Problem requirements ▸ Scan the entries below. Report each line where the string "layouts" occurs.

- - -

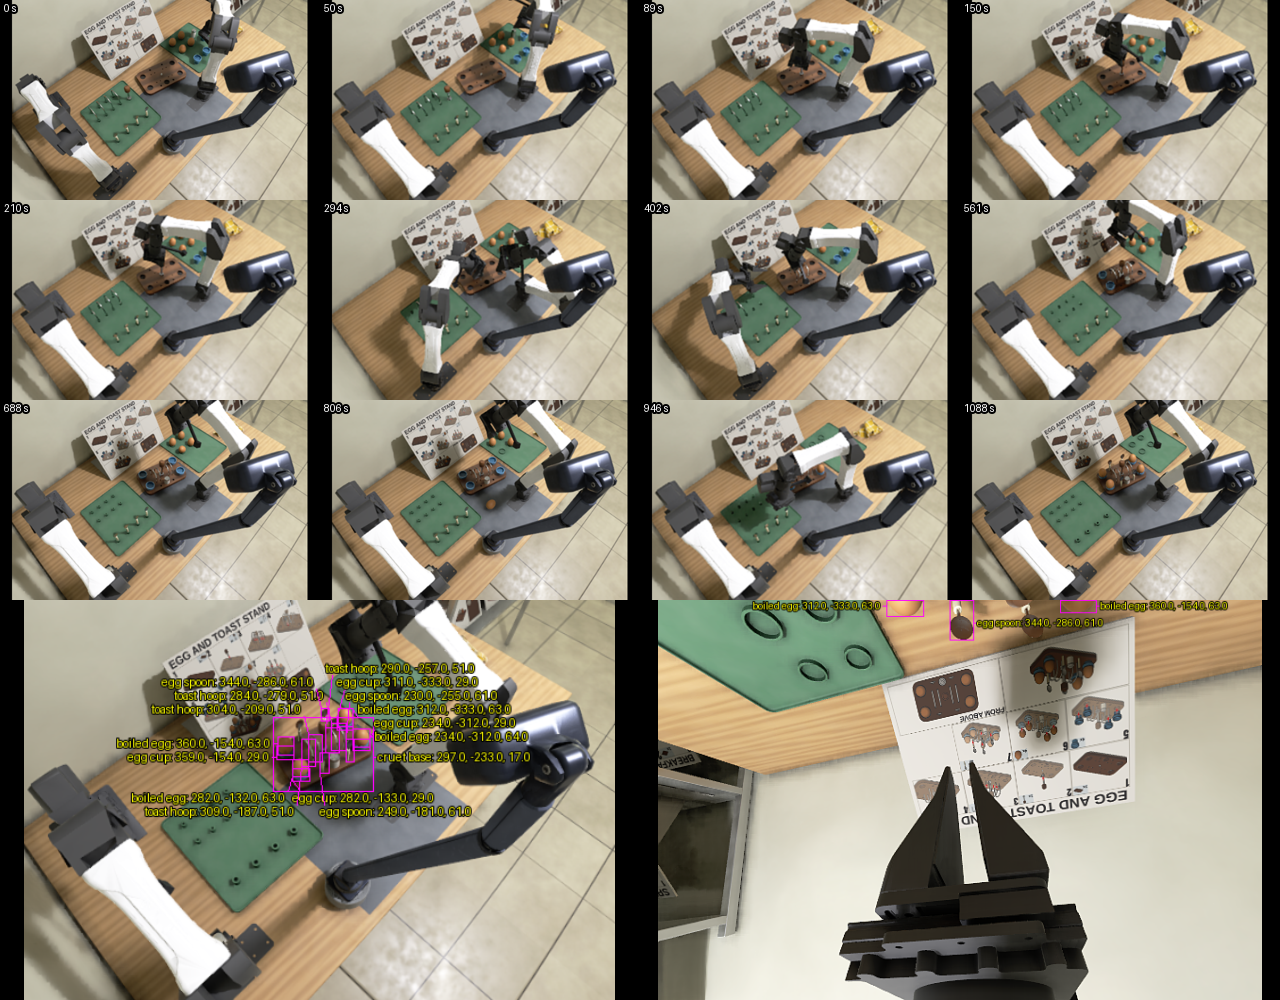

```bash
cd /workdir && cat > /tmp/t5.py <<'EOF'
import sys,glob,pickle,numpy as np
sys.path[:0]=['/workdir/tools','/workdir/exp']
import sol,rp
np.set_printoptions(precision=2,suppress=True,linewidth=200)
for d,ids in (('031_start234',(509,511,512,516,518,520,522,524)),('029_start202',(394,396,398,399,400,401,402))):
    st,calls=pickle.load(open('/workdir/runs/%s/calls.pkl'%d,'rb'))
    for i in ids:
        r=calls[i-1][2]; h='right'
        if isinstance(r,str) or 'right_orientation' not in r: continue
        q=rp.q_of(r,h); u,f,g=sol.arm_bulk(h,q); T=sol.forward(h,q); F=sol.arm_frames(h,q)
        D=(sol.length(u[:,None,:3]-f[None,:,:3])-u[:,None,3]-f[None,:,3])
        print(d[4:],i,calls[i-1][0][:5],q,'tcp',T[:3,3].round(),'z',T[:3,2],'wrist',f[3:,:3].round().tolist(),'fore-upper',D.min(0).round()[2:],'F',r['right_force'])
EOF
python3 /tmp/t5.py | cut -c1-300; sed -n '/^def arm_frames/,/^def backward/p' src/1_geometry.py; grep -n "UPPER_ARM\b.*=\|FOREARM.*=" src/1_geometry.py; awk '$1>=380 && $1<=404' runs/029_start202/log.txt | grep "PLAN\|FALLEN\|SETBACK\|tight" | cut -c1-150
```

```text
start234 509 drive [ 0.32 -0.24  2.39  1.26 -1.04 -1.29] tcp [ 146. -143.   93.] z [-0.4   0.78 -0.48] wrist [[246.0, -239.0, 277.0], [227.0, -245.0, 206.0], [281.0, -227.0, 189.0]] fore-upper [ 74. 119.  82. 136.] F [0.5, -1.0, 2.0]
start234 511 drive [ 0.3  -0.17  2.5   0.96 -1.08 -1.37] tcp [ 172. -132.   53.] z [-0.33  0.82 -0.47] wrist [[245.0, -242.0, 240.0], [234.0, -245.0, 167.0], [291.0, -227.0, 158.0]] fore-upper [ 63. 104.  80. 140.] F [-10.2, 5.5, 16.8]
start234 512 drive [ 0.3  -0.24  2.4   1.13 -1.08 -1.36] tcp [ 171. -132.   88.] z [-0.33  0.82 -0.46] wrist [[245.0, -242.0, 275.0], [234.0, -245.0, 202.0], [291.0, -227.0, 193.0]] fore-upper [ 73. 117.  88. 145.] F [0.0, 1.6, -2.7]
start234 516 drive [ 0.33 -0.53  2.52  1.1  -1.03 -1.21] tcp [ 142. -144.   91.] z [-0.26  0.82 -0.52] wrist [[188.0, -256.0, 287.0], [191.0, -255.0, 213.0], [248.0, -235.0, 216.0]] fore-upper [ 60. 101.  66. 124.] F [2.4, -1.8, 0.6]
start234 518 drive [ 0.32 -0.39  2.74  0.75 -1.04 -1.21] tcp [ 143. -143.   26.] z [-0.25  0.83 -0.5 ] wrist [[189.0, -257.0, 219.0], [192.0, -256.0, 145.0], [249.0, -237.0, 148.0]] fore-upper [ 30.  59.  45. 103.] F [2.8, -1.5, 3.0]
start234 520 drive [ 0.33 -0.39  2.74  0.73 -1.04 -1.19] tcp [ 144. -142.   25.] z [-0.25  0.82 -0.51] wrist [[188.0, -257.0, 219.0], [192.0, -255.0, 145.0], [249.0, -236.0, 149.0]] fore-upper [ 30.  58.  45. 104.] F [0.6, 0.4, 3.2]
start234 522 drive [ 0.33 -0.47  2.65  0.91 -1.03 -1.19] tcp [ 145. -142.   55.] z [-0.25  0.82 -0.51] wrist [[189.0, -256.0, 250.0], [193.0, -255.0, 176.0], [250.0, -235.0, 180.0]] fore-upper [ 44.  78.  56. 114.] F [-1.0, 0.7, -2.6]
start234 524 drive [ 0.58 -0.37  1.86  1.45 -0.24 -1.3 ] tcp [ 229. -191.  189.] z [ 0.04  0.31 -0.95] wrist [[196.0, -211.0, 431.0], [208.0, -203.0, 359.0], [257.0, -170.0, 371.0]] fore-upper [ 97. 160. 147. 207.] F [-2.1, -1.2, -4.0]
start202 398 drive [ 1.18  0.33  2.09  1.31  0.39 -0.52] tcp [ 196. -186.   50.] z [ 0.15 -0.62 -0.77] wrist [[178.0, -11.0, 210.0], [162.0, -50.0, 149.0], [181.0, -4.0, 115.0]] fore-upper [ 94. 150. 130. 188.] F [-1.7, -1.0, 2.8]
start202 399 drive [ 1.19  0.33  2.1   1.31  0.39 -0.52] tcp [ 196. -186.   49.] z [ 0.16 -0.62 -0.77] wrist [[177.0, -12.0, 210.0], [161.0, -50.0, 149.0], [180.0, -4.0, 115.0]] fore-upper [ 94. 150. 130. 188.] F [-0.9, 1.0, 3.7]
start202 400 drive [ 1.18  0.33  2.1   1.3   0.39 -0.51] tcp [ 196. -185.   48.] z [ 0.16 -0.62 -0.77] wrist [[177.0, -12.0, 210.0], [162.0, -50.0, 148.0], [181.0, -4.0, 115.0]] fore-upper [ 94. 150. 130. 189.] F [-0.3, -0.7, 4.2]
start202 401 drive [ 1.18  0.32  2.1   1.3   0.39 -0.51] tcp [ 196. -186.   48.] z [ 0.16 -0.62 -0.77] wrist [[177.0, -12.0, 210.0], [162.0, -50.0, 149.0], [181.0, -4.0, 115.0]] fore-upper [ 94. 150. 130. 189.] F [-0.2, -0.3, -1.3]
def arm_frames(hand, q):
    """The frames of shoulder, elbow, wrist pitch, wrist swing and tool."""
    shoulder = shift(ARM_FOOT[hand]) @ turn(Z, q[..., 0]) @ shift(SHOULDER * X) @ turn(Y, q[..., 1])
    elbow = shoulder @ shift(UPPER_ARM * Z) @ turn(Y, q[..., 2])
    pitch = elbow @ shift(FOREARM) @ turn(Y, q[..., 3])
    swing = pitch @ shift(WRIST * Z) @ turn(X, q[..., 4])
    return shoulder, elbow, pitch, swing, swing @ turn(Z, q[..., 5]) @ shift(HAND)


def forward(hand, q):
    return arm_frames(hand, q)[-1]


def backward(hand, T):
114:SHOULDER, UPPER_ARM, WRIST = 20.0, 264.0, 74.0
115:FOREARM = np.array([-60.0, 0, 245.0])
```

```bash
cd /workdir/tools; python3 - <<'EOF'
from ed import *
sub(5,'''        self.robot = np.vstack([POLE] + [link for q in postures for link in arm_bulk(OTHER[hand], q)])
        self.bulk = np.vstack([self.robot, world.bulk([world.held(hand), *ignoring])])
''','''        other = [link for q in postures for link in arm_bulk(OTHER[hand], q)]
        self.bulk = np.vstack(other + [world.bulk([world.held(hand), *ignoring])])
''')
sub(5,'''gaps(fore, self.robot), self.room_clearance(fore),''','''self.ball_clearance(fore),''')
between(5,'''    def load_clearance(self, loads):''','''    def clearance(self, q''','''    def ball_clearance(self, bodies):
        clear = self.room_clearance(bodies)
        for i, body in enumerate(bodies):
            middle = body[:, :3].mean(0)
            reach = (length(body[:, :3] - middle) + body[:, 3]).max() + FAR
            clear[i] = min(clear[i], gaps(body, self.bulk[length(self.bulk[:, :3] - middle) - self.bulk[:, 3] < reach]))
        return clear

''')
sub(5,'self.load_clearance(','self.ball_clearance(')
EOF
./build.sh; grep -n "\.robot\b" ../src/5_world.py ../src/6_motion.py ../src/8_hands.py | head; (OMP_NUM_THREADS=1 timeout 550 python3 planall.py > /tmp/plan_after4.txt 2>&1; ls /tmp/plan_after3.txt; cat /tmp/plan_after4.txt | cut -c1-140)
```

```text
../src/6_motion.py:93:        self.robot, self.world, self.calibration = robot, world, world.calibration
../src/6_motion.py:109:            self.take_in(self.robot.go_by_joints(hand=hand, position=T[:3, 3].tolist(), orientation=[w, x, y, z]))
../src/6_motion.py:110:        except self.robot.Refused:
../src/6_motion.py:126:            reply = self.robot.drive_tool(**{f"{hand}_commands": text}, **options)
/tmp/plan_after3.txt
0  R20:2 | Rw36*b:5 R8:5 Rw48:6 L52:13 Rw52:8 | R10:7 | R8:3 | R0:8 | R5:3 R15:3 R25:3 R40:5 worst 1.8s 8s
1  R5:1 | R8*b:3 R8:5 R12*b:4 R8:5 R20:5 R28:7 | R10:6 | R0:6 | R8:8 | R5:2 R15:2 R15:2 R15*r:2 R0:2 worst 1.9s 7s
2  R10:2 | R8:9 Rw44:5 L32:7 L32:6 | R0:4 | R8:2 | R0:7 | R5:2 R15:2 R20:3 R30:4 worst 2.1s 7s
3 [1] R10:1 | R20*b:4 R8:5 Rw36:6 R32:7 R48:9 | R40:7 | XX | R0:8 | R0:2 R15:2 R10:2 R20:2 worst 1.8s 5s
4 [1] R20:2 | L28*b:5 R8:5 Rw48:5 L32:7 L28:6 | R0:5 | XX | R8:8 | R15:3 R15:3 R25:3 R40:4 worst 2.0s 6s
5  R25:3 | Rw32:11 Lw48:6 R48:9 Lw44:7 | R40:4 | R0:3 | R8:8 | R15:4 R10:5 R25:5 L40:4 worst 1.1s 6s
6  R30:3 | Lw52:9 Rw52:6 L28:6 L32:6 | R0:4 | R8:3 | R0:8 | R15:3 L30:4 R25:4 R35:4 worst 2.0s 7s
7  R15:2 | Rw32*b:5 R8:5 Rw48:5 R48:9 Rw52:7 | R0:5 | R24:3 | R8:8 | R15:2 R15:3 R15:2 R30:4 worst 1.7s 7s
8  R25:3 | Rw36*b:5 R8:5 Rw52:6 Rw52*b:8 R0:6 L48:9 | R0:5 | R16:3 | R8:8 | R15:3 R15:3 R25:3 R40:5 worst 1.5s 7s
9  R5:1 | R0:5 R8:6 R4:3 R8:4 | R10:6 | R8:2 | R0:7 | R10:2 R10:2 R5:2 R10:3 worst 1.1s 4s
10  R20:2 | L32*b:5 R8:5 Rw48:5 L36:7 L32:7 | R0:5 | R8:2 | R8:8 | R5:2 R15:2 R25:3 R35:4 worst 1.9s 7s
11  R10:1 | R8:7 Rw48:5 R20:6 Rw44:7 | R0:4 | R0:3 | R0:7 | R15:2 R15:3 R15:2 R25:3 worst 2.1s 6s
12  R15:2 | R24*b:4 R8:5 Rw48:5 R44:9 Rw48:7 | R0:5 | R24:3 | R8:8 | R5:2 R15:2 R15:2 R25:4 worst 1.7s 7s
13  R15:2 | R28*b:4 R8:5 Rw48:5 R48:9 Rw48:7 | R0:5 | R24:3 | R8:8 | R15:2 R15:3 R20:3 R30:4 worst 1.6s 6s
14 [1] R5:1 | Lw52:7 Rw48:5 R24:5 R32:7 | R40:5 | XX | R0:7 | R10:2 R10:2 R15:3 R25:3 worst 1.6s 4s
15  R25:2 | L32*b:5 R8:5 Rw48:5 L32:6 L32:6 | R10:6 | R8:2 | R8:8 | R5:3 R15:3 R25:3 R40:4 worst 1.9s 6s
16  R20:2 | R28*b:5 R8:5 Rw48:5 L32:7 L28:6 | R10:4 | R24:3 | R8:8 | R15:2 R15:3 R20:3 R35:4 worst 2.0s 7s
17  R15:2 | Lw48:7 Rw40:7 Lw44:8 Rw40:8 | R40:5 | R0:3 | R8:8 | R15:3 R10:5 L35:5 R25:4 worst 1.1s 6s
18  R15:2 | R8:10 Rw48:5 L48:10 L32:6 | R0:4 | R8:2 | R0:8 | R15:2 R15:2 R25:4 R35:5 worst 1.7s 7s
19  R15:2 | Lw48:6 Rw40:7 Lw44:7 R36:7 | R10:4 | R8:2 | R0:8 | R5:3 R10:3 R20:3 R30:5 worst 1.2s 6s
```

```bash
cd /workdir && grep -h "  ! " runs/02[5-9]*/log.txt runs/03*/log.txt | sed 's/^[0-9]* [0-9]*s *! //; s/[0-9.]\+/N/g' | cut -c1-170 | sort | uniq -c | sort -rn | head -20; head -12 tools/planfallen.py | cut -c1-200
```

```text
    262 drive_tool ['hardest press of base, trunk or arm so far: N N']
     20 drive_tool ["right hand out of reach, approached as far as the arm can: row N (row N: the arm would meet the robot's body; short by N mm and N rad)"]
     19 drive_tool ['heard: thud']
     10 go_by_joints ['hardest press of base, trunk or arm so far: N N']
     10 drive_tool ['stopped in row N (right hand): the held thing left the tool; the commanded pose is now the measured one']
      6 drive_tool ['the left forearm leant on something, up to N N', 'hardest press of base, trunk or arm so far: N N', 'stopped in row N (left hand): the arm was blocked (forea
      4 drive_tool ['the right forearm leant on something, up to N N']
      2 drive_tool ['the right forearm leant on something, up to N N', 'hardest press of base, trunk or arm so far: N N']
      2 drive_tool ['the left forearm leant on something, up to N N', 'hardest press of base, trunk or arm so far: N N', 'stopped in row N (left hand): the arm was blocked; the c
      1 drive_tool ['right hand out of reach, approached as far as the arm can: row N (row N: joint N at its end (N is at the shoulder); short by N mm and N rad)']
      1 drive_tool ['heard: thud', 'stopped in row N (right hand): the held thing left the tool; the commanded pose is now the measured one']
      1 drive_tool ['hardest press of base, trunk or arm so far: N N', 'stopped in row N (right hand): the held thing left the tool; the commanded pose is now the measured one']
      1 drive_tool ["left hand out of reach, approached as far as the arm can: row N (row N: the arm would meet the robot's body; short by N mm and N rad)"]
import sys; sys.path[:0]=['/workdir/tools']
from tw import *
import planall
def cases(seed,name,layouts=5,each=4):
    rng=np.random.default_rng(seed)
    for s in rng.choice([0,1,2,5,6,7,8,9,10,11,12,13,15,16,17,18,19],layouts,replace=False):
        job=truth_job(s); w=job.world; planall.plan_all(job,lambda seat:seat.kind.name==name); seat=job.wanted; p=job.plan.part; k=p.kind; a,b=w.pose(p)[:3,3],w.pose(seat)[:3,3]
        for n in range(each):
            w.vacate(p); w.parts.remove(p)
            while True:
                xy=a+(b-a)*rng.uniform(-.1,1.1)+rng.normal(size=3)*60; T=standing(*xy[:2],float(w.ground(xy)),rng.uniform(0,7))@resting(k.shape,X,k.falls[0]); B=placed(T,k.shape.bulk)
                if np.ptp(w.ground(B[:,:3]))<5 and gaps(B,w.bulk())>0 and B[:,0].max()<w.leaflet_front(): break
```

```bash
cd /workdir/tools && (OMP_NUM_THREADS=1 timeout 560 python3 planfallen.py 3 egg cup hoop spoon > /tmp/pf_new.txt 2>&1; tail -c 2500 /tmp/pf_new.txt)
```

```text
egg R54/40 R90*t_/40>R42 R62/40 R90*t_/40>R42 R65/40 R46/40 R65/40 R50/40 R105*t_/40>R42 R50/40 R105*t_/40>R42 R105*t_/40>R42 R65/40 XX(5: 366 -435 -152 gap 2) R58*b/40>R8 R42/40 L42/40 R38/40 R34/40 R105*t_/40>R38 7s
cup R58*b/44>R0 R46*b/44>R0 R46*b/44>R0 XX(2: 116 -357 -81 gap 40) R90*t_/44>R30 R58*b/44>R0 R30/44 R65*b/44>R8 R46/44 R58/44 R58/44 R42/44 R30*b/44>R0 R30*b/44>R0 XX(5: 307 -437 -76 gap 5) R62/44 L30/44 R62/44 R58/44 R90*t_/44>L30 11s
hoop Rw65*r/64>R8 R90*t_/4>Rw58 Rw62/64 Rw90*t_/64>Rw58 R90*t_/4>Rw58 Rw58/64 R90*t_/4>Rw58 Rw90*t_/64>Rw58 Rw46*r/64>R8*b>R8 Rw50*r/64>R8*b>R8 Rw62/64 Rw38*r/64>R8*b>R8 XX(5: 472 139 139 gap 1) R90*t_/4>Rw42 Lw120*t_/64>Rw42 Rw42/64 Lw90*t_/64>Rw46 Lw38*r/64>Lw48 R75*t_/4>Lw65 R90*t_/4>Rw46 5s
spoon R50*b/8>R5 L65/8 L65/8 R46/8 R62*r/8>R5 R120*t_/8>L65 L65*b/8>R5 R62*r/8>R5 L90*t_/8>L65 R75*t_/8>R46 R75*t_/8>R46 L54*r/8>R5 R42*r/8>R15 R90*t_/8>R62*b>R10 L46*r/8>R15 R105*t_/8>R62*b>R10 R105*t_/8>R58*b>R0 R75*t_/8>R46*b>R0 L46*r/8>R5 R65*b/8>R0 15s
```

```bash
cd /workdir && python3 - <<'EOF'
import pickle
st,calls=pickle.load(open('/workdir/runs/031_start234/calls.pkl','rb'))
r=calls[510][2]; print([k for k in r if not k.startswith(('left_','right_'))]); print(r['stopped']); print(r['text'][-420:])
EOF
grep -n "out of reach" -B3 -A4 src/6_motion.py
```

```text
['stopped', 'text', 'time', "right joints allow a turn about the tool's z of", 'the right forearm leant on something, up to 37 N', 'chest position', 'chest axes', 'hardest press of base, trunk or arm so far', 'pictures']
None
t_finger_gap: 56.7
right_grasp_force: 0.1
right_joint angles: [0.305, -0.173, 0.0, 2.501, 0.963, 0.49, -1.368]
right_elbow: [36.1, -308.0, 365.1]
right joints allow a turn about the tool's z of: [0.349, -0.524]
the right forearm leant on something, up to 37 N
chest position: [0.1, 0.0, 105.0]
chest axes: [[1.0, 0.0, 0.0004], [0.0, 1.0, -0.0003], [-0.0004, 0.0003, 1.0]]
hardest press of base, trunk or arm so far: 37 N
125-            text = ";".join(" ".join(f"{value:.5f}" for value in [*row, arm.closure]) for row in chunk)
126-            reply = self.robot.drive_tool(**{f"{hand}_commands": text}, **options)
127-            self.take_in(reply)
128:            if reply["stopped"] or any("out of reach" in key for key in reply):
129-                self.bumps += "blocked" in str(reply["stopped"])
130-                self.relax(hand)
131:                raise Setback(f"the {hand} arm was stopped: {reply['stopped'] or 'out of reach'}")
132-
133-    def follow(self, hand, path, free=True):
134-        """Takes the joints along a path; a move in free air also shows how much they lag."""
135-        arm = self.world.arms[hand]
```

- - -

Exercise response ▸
def cases(seed,name,layouts=5,each=4):
    for s in rng.choice([0,1,2,5,6,7,8,9,10,11,12,13,15,16,17,18,19],layouts,replace=False):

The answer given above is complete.